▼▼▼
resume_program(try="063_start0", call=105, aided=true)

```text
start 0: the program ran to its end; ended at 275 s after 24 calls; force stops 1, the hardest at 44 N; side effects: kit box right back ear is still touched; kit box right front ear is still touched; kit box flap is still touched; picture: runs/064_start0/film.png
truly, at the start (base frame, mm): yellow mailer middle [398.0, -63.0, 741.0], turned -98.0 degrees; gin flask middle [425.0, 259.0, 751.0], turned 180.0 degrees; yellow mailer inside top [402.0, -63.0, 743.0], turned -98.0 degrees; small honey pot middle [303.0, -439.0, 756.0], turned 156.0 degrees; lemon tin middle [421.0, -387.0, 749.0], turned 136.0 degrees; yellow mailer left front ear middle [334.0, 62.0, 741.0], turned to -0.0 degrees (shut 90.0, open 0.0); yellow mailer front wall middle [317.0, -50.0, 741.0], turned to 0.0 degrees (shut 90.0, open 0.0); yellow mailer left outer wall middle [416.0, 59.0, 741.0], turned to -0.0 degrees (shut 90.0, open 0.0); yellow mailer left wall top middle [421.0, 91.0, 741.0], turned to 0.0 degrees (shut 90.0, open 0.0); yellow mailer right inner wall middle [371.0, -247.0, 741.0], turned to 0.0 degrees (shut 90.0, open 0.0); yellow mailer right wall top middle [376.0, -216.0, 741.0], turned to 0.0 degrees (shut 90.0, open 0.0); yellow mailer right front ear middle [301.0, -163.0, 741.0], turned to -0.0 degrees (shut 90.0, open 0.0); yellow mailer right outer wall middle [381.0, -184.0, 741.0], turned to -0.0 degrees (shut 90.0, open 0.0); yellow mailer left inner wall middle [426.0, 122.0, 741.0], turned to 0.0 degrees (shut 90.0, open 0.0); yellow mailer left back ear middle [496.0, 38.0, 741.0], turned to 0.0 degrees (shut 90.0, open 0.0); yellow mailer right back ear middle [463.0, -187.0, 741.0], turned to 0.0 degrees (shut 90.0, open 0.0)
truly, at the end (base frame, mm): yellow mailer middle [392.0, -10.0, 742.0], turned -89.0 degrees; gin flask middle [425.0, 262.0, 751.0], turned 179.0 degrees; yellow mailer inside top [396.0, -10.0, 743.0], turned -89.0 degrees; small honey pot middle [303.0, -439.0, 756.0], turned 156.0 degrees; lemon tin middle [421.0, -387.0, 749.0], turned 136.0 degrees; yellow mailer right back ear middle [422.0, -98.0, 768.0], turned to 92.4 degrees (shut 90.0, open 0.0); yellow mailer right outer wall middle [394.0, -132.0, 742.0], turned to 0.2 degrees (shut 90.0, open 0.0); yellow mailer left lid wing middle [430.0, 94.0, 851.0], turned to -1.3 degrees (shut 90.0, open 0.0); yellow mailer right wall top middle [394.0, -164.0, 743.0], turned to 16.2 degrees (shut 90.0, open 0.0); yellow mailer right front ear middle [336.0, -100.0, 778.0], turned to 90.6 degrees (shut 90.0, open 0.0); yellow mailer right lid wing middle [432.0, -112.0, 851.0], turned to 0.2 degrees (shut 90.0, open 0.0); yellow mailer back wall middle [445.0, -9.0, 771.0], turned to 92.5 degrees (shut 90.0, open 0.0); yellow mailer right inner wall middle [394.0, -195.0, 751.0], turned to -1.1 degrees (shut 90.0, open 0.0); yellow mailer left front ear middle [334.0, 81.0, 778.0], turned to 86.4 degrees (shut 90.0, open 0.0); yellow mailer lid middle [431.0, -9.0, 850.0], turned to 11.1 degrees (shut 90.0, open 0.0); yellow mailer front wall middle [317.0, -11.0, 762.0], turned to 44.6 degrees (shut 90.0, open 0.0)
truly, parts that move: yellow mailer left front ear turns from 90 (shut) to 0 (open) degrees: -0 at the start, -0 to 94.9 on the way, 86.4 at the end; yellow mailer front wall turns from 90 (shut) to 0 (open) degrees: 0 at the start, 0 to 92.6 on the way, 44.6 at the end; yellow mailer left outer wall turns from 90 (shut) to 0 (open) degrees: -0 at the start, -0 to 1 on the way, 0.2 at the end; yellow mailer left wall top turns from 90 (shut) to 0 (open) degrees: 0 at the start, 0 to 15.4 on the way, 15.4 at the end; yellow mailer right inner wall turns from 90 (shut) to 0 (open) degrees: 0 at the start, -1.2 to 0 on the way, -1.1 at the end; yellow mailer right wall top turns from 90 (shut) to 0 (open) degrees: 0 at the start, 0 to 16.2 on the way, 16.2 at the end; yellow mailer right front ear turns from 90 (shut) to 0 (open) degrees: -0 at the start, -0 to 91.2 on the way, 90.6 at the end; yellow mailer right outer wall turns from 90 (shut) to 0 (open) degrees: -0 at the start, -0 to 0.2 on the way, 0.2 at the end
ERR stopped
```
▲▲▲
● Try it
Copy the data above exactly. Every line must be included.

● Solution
resume_program(try="063_start0", call=105, aided=true)

```text
start 0: the program ran to its end; ended at 275 s after 24 calls; force stops 1, the hardest at 44 N; side effects: kit box right back ear is still touched; kit box right front ear is still touched; kit box flap is still touched; picture: runs/064_start0/film.png
truly, at the start (base frame, mm): yellow mailer middle [398.0, -63.0, 741.0], turned -98.0 degrees; gin flask middle [425.0, 259.0, 751.0], turned 180.0 degrees; yellow mailer inside top [402.0, -63.0, 743.0], turned -98.0 degrees; small honey pot middle [303.0, -439.0, 756.0], turned 156.0 degrees; lemon tin middle [421.0, -387.0, 749.0], turned 136.0 degrees; yellow mailer left front ear middle [334.0, 62.0, 741.0], turned to -0.0 degrees (shut 90.0, open 0.0); yellow mailer front wall middle [317.0, -50.0, 741.0], turned to 0.0 degrees (shut 90.0, open 0.0); yellow mailer left outer wall middle [416.0, 59.0, 741.0], turned to -0.0 degrees (shut 90.0, open 0.0); yellow mailer left wall top middle [421.0, 91.0, 741.0], turned to 0.0 degrees (shut 90.0, open 0.0); yellow mailer right inner wall middle [371.0, -247.0, 741.0], turned to 0.0 degrees (shut 90.0, open 0.0); yellow mailer right wall top middle [376.0, -216.0, 741.0], turned to 0.0 degrees (shut 90.0, open 0.0); yellow mailer right front ear middle [301.0, -163.0, 741.0], turned to -0.0 degrees (shut 90.0, open 0.0); yellow mailer right outer wall middle [381.0, -184.0, 741.0], turned to -0.0 degrees (shut 90.0, open 0.0); yellow mailer left inner wall middle [426.0, 122.0, 741.0], turned to 0.0 degrees (shut 90.0, open 0.0); yellow mailer left back ear middle [496.0, 38.0, 741.0], turned to 0.0 degrees (shut 90.0, open 0.0); yellow mailer right back ear middle [463.0, -187.0, 741.0], turned to 0.0 degrees (shut 90.0, open 0.0)
truly, at the end (base frame, mm): yellow mailer middle [392.0, -10.0, 742.0], turned -89.0 degrees; gin flask middle [425.0, 262.0, 751.0], turned 179.0 degrees; yellow mailer inside top [396.0, -10.0, 743.0], turned -89.0 degrees; small honey pot middle [303.0, -439.0, 756.0], turned 156.0 degrees; lemon tin middle [421.0, -387.0, 749.0], turned 136.0 degrees; yellow mailer right back ear middle [422.0, -98.0, 768.0], turned to 92.4 degrees (shut 90.0, open 0.0); yellow mailer right outer wall middle [394.0, -132.0, 742.0], turned to 0.2 degrees (shut 90.0, open 0.0); yellow mailer left lid wing middle [430.0, 94.0, 851.0], turned to -1.3 degrees (shut 90.0, open 0.0); yellow mailer right wall top middle [394.0, -164.0, 743.0], turned to 16.2 degrees (shut 90.0, open 0.0); yellow mailer right front ear middle [336.0, -100.0, 778.0], turned to 90.6 degrees (shut 90.0, open 0.0); yellow mailer right lid wing middle [432.0, -112.0, 851.0], turned to 0.2 degrees (shut 90.0, open 0.0); yellow mailer back wall middle [445.0, -9.0, 771.0], turned to 92.5 degrees (shut 90.0, open 0.0); yellow mailer right inner wall middle [394.0, -195.0, 751.0], turned to -1.1 degrees (shut 90.0, open 0.0); yellow mailer left front ear middle [334.0, 81.0, 778.0], turned to 86.4 degrees (shut 90.0, open 0.0); yellow mailer lid middle [431.0, -9.0, 850.0], turned to 11.1 degrees (shut 90.0, open 0.0); yellow mailer front wall middle [317.0, -11.0, 762.0], turned to 44.6 degrees (shut 90.0, open 0.0)
truly, parts that move: yellow mailer left front ear turns from 90 (shut) to 0 (open) degrees: -0 at the start, -0 to 94.9 on the way, 86.4 at the end; yellow mailer front wall turns from 90 (shut) to 0 (open) degrees: 0 at the start, 0 to 92.6 on the way, 44.6 at the end; yellow mailer left outer wall turns from 90 (shut) to 0 (open) degrees: -0 at the start, -0 to 1 on the way, 0.2 at the end; yellow mailer left wall top turns from 90 (shut) to 0 (open) degrees: 0 at the start, 0 to 15.4 on the way, 15.4 at the end; yellow mailer right inner wall turns from 90 (shut) to 0 (open) degrees: 0 at the start, -1.2 to 0 on the way, -1.1 at the end; yellow mailer right wall top turns from 90 (shut) to 0 (open) degrees: 0 at the start, 0 to 16.2 on the way, 16.2 at the end; yellow mailer right front ear turns from 90 (shut) to 0 (open) degrees: -0 at the start, -0 to 91.2 on the way, 90.6 at the end; yellow mailer right outer wall turns from 90 (shut) to 0 (open) degrees: -0 at the start, -0 to 0.2 on the way, 0.2 at the end
ERR stopped
```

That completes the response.